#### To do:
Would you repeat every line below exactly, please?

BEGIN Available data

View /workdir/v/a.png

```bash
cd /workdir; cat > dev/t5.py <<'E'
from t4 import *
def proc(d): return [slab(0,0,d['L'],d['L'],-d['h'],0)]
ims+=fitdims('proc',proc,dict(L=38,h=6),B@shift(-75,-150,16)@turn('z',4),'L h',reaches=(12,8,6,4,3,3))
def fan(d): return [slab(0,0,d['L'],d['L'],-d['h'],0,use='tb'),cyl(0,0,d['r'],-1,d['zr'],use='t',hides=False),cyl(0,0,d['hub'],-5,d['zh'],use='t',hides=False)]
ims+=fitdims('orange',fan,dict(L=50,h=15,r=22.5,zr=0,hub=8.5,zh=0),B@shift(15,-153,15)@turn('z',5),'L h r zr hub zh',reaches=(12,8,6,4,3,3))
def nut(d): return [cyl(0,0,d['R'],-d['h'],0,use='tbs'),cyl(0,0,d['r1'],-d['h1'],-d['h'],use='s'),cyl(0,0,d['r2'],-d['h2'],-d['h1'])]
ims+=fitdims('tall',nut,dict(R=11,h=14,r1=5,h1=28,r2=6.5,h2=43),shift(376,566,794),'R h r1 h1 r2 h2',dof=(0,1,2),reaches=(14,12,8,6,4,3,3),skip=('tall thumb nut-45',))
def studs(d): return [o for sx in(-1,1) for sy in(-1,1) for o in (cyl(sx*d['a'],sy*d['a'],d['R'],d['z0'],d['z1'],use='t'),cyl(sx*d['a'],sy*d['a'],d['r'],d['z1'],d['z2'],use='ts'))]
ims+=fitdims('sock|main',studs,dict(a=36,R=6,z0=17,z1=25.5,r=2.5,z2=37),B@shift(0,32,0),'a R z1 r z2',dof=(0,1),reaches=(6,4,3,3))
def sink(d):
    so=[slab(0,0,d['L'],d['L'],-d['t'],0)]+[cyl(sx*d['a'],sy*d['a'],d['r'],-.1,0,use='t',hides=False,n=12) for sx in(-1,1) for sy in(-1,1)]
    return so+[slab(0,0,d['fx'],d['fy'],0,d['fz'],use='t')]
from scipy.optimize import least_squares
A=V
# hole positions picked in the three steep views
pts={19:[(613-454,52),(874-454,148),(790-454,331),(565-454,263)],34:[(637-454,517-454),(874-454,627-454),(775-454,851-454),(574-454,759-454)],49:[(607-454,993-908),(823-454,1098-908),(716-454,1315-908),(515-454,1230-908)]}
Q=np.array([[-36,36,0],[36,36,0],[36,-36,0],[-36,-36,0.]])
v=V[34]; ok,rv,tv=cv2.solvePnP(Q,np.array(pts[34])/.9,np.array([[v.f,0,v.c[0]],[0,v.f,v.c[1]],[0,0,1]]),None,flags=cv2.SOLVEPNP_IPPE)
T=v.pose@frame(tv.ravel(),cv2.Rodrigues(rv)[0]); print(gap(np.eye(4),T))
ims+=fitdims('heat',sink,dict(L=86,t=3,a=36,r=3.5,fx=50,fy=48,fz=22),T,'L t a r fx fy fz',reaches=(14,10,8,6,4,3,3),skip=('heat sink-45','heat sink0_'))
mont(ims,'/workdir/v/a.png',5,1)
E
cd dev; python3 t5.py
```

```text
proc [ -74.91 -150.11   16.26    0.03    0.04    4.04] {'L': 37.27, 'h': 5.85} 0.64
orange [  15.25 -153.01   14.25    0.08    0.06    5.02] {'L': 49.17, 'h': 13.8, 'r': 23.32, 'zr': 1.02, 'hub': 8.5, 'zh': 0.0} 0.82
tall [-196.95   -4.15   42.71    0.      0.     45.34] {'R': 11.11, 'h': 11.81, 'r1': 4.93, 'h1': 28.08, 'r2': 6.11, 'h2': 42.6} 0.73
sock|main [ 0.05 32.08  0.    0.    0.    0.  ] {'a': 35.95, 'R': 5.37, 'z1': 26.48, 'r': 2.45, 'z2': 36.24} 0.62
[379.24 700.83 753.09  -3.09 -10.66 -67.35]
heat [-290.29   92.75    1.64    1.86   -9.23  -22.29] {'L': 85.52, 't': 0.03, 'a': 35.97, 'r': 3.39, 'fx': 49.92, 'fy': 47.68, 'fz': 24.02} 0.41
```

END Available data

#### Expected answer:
View /workdir/v/a.png

```bash
cd /workdir; cat > dev/t5.py <<'E'
from t4 import *
def proc(d): return [slab(0,0,d['L'],d['L'],-d['h'],0)]
ims+=fitdims('proc',proc,dict(L=38,h=6),B@shift(-75,-150,16)@turn('z',4),'L h',reaches=(12,8,6,4,3,3))
def fan(d): return [slab(0,0,d['L'],d['L'],-d['h'],0,use='tb'),cyl(0,0,d['r'],-1,d['zr'],use='t',hides=False),cyl(0,0,d['hub'],-5,d['zh'],use='t',hides=False)]
ims+=fitdims('orange',fan,dict(L=50,h=15,r=22.5,zr=0,hub=8.5,zh=0),B@shift(15,-153,15)@turn('z',5),'L h r zr hub zh',reaches=(12,8,6,4,3,3))
def nut(d): return [cyl(0,0,d['R'],-d['h'],0,use='tbs'),cyl(0,0,d['r1'],-d['h1'],-d['h'],use='s'),cyl(0,0,d['r2'],-d['h2'],-d['h1'])]
ims+=fitdims('tall',nut,dict(R=11,h=14,r1=5,h1=28,r2=6.5,h2=43),shift(376,566,794),'R h r1 h1 r2 h2',dof=(0,1,2),reaches=(14,12,8,6,4,3,3),skip=('tall thumb nut-45',))
def studs(d): return [o for sx in(-1,1) for sy in(-1,1) for o in (cyl(sx*d['a'],sy*d['a'],d['R'],d['z0'],d['z1'],use='t'),cyl(sx*d['a'],sy*d['a'],d['r'],d['z1'],d['z2'],use='ts'))]
ims+=fitdims('sock|main',studs,dict(a=36,R=6,z0=17,z1=25.5,r=2.5,z2=37),B@shift(0,32,0),'a R z1 r z2',dof=(0,1),reaches=(6,4,3,3))
def sink(d):
    so=[slab(0,0,d['L'],d['L'],-d['t'],0)]+[cyl(sx*d['a'],sy*d['a'],d['r'],-.1,0,use='t',hides=False,n=12) for sx in(-1,1) for sy in(-1,1)]
    return so+[slab(0,0,d['fx'],d['fy'],0,d['fz'],use='t')]
from scipy.optimize import least_squares
A=V
# hole positions picked in the three steep views
pts={19:[(613-454,52),(874-454,148),(790-454,331),(565-454,263)],34:[(637-454,517-454),(874-454,627-454),(775-454,851-454),(574-454,759-454)],49:[(607-454,993-908),(823-454,1098-908),(716-454,1315-908),(515-454,1230-908)]}
Q=np.array([[-36,36,0],[36,36,0],[36,-36,0],[-36,-36,0.]])
v=V[34]; ok,rv,tv=cv2.solvePnP(Q,np.array(pts[34])/.9,np.array([[v.f,0,v.c[0]],[0,v.f,v.c[1]],[0,0,1]]),None,flags=cv2.SOLVEPNP_IPPE)
T=v.pose@frame(tv.ravel(),cv2.Rodrigues(rv)[0]); print(gap(np.eye(4),T))
ims+=fitdims('heat',sink,dict(L=86,t=3,a=36,r=3.5,fx=50,fy=48,fz=22),T,'L t a r fx fy fz',reaches=(14,10,8,6,4,3,3),skip=('heat sink-45','heat sink0_'))
mont(ims,'/workdir/v/a.png',5,1)
E
cd dev; python3 t5.py
```

```text
proc [ -74.91 -150.11   16.26    0.03    0.04    4.04] {'L': 37.27, 'h': 5.85} 0.64
orange [  15.25 -153.01   14.25    0.08    0.06    5.02] {'L': 49.17, 'h': 13.8, 'r': 23.32, 'zr': 1.02, 'hub': 8.5, 'zh': 0.0} 0.82
tall [-196.95   -4.15   42.71    0.      0.     45.34] {'R': 11.11, 'h': 11.81, 'r1': 4.93, 'h1': 28.08, 'r2': 6.11, 'h2': 42.6} 0.73
sock|main [ 0.05 32.08  0.    0.    0.    0.  ] {'a': 35.95, 'R': 5.37, 'z1': 26.48, 'r': 2.45, 'z2': 36.24} 0.62
[379.24 700.83 753.09  -3.09 -10.66 -67.35]
heat [-290.29   92.75    1.64    1.86   -9.23  -22.29] {'L': 85.52, 't': 0.03, 'a': 35.97, 'r': 3.39, 'fx': 49.92, 'fy': 47.68, 'fz': 24.02} 0.41
```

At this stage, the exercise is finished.